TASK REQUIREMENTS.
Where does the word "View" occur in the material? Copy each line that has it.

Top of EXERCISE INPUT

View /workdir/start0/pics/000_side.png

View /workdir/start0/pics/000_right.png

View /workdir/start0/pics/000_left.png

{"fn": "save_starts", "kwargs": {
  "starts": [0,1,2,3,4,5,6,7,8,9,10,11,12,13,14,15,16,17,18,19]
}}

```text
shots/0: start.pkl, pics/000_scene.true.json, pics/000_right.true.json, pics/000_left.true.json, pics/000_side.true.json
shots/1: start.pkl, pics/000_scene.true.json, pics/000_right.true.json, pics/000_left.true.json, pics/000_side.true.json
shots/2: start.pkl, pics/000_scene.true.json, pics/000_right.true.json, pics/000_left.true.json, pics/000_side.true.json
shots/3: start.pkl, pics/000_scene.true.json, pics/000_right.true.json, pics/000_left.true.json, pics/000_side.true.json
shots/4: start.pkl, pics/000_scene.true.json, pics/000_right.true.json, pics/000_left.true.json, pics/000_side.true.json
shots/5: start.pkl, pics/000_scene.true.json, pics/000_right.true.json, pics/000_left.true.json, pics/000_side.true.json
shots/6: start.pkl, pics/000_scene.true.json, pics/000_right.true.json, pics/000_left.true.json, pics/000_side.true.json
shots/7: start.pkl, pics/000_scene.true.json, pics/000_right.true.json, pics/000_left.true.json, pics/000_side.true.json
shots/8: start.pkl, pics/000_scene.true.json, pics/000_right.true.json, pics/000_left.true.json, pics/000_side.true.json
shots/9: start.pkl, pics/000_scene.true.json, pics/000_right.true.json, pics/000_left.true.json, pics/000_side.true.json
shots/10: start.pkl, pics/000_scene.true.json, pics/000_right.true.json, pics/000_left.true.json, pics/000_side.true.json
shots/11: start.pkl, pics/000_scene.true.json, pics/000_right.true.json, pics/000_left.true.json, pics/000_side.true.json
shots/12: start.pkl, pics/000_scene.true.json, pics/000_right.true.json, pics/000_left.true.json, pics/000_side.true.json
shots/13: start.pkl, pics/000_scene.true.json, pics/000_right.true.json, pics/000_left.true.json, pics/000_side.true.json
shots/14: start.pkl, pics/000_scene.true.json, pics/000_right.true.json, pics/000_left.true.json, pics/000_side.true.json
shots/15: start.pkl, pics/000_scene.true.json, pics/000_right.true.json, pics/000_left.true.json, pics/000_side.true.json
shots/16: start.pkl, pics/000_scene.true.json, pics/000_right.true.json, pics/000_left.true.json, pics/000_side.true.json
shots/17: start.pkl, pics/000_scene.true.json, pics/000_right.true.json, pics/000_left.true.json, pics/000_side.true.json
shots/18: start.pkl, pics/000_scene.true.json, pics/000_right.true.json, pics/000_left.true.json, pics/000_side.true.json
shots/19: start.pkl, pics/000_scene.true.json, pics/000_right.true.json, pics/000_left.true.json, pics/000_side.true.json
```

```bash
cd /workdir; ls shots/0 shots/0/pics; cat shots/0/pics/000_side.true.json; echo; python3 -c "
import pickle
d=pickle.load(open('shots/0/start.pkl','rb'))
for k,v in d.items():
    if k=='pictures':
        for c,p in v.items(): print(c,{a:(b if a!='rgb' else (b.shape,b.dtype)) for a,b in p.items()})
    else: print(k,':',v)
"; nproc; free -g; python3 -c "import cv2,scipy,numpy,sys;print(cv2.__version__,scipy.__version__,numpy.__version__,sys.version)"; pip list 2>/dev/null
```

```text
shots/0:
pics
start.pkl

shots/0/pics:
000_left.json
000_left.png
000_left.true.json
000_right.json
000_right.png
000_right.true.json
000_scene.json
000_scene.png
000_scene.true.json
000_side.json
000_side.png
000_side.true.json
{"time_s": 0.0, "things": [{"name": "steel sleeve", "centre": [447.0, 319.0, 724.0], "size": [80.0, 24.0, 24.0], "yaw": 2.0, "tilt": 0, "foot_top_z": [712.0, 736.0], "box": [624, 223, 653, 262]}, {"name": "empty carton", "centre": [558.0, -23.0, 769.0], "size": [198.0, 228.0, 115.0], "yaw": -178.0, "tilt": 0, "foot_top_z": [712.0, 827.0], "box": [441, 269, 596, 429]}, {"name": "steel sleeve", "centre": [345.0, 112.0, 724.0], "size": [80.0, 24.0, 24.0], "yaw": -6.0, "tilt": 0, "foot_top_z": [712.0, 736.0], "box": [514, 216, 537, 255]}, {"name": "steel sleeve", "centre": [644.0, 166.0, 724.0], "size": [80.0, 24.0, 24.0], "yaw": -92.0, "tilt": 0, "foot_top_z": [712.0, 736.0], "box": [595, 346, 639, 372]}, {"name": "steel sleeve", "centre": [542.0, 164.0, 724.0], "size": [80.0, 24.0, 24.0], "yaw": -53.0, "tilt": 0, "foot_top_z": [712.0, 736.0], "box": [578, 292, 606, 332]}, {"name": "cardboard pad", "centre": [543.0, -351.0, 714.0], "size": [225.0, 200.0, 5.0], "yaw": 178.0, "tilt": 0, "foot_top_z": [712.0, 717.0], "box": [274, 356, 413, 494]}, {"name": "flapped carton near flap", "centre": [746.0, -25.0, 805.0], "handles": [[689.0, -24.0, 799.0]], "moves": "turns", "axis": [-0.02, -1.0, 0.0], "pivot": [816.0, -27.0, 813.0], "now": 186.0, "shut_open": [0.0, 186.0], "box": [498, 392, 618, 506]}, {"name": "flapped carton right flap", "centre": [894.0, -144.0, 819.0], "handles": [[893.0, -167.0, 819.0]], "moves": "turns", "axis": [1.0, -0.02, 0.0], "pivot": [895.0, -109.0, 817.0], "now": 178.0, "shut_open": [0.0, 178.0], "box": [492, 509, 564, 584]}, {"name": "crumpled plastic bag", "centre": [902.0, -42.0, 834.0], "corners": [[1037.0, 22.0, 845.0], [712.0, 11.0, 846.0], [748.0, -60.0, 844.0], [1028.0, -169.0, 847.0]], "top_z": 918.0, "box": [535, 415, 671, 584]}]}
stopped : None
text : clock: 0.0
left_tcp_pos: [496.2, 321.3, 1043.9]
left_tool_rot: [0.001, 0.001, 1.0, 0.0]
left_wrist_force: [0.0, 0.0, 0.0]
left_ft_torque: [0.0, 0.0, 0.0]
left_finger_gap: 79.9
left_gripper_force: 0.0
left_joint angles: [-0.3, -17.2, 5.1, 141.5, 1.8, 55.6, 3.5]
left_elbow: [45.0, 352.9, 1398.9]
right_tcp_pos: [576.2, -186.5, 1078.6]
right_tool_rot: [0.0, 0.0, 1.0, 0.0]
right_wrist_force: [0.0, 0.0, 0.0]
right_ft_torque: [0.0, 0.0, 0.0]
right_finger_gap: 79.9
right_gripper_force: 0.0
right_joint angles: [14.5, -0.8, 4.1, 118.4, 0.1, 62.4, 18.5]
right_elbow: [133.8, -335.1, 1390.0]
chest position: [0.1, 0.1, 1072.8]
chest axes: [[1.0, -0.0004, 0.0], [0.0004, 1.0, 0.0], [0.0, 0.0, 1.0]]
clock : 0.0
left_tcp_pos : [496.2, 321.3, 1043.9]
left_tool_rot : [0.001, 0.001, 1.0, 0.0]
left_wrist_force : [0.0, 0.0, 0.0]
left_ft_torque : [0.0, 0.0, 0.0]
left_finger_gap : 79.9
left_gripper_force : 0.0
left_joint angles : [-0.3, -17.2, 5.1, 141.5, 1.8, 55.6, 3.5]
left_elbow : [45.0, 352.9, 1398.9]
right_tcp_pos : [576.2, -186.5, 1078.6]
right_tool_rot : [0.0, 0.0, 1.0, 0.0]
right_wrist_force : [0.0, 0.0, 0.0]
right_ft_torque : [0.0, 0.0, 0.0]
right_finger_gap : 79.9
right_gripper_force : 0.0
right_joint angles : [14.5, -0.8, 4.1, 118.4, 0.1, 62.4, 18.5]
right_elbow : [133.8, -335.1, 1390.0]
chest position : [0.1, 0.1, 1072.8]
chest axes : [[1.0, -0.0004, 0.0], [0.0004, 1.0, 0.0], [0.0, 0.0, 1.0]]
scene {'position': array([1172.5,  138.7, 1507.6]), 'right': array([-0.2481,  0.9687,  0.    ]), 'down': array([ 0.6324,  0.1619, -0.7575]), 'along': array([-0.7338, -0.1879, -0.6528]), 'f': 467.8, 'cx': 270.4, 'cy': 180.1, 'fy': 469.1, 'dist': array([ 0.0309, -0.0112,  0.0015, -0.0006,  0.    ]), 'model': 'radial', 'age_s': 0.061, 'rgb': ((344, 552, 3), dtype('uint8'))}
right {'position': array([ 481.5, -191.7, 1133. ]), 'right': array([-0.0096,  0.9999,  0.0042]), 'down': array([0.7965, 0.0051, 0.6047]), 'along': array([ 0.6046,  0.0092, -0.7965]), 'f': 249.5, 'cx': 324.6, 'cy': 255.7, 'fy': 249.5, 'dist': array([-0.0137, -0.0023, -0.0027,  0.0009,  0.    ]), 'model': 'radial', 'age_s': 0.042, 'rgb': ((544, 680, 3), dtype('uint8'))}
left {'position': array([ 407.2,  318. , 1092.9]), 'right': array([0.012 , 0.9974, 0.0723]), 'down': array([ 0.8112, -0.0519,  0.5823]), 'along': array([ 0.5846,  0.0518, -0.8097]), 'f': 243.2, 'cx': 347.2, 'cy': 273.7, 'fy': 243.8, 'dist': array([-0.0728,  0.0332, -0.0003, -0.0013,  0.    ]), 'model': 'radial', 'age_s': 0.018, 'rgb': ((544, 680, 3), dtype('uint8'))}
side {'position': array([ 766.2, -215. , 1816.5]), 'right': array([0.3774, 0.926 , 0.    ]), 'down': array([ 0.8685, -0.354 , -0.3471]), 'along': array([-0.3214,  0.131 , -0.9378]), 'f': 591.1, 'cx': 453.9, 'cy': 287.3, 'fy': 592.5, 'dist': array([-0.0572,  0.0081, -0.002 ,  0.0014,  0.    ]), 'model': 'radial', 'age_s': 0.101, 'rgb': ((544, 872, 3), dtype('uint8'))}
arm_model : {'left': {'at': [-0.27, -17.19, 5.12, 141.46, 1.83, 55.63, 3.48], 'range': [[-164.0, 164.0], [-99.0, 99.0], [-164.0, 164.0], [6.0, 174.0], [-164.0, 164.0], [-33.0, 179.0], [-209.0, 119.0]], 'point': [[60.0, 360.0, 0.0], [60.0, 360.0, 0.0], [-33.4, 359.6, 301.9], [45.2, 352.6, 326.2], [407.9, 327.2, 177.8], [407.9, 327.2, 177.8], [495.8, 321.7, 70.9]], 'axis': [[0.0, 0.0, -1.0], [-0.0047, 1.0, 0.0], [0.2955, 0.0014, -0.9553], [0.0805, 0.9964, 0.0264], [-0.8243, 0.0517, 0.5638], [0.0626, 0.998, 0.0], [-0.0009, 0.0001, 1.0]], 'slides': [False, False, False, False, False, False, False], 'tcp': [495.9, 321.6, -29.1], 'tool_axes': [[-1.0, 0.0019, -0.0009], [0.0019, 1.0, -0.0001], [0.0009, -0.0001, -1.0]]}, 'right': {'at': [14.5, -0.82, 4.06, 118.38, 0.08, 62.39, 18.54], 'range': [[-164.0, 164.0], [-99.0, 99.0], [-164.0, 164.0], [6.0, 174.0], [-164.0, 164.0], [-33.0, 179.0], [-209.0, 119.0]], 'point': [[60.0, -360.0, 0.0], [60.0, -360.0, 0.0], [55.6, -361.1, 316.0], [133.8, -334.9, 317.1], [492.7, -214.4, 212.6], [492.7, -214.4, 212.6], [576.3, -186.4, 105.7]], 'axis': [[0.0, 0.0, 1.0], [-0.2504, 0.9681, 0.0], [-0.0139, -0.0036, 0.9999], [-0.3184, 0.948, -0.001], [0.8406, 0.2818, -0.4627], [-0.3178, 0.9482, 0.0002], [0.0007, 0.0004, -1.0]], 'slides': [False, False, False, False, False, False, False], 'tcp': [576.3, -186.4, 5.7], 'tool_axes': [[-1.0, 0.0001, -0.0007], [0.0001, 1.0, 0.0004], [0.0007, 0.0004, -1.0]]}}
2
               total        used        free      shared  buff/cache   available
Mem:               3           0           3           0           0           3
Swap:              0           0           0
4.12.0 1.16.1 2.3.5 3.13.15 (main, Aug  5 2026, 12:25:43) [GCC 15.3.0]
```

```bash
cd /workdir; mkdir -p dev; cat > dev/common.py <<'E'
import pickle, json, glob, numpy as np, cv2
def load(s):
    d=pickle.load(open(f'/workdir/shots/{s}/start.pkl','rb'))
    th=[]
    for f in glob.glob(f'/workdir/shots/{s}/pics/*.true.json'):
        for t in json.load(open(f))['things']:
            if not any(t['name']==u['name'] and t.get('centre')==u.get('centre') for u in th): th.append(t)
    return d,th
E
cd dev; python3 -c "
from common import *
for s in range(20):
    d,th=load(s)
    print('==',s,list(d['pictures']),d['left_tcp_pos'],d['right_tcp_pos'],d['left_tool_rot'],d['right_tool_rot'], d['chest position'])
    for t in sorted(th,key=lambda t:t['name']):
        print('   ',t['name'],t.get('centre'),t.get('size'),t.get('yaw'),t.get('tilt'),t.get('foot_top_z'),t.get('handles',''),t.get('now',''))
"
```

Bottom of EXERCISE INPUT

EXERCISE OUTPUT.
View /workdir/start0/pics/000_side.png
View /workdir/start0/pics/000_right.png
View /workdir/start0/pics/000_left.png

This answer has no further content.